An investigation may remain at stage one as long as the individual is not the only person under suspicion, as shown in Bell v HMA where the whole crew of a ship were under suspicion. Once suspicion has hardened on an individual the investigation moves to stage two. When the questioning progresses to stage two, and before any questions are asked the accused should be cautioned. The caution that is given is a common law caution which informs the suspect that he has the right to remain silent and that anything he says may be used as evidence in court.
A confession is an incriminating statement made by someone who later becomes the accused in a criminal trial and as a result is a very strong piece of evidence as it is a statement against the makers own interests. Confessions are admissible in court providing they have been extracted fairly. An example of a confession extracted in unfair circumstances can be seen in Codona v HMA where a 14 year old was intensely questioned for three hours during this time the accused was asked the same question 19 times. In criminal cases a confession can normally never be the sole evidence in a case due to the Scots law rule of corroboration of essential facts however it is potentially one of the most powerful items of evidence that can be adduced against an accused. A special knowledge confession is a confession which shows that the accused had inside knowledge of the crime. Independent corroboration is not required for a special knowledge confession as they are considered to be self corroborating. Any information given by the suspect must only be known to him because he is the perpetrator of the crime, such as knowing some detail of the offence that only the person who committed it would know. If there is any other reasonable explanation the confession will not be regarded as a special knowledge confession as shown in Wilson v HMA where information on the details of the offence had been in the public domain.
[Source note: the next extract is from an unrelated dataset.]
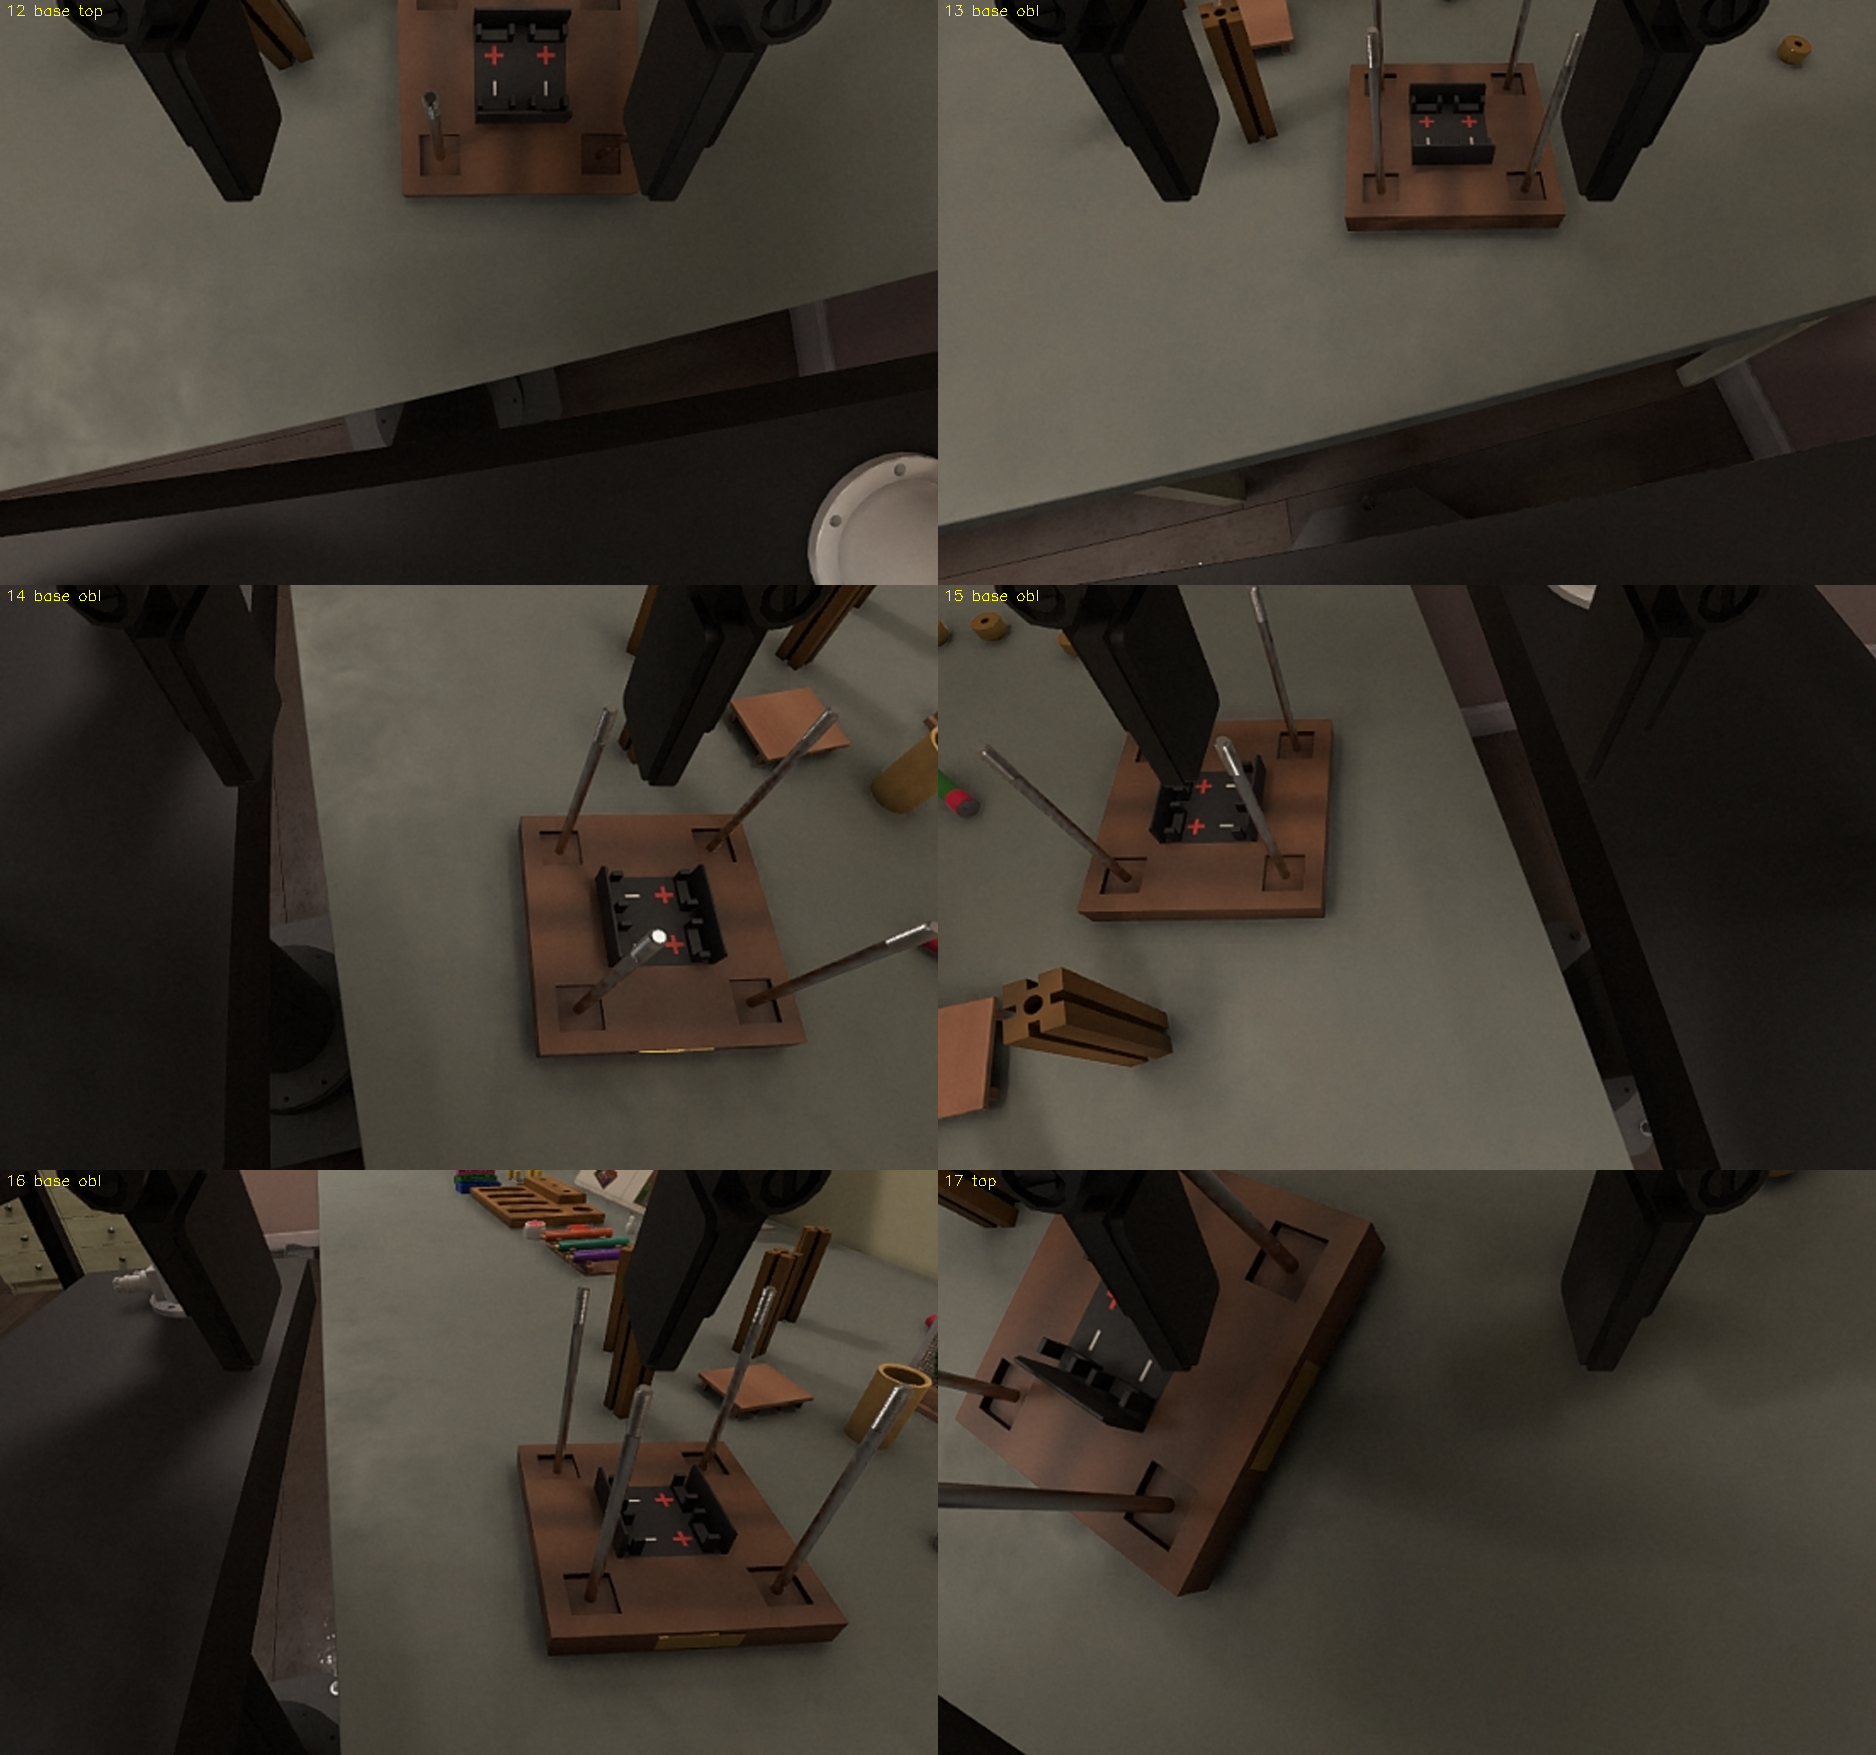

Campbell v HMA is an example of when an accused can make incriminating statements during questioning which can later be used against him. In Tonge v HMA the accused, Tonge, and his co accused, Gray, were being detained by the police on suspicion of rape. Tonge was not given a caution but his co accused was, but not between the accusation and the completion of his statement. The police questioned both suspects in their cells and both made incriminating statements. As no common law caution was made to Tonge at any point an objection to the admissibility of each of these statements was upheld on appeal.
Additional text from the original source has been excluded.